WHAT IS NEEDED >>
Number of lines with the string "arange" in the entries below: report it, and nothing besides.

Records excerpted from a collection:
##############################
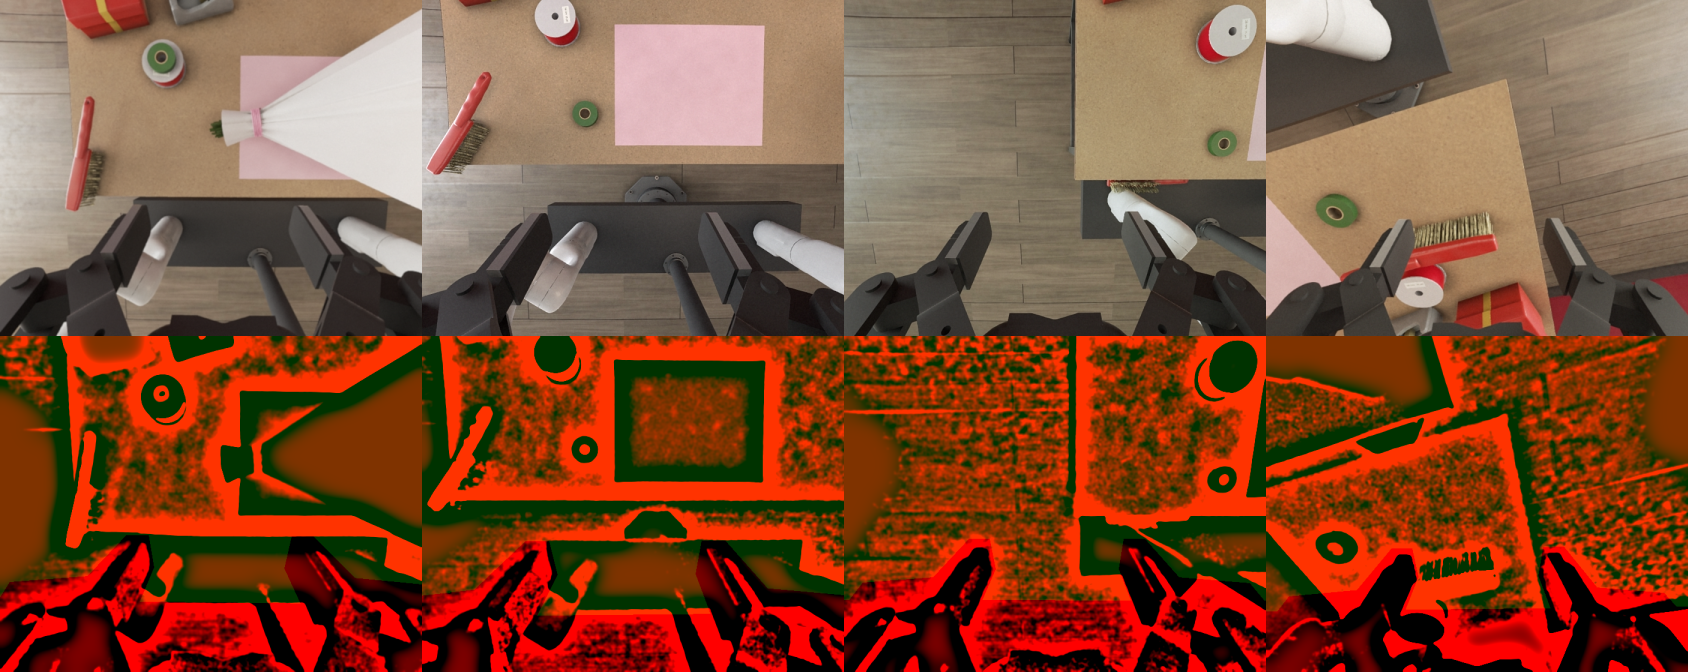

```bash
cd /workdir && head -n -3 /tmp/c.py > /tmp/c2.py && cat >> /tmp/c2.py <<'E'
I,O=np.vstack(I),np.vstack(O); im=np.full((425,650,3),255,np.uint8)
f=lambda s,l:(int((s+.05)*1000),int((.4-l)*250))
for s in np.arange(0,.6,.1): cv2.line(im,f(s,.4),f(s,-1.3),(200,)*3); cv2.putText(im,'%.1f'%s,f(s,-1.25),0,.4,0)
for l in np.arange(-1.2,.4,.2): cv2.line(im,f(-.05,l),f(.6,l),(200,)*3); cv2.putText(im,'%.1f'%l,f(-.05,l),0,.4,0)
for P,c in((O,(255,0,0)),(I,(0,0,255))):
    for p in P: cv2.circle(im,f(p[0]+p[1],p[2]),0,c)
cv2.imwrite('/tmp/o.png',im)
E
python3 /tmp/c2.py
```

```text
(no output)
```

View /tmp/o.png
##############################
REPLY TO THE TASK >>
2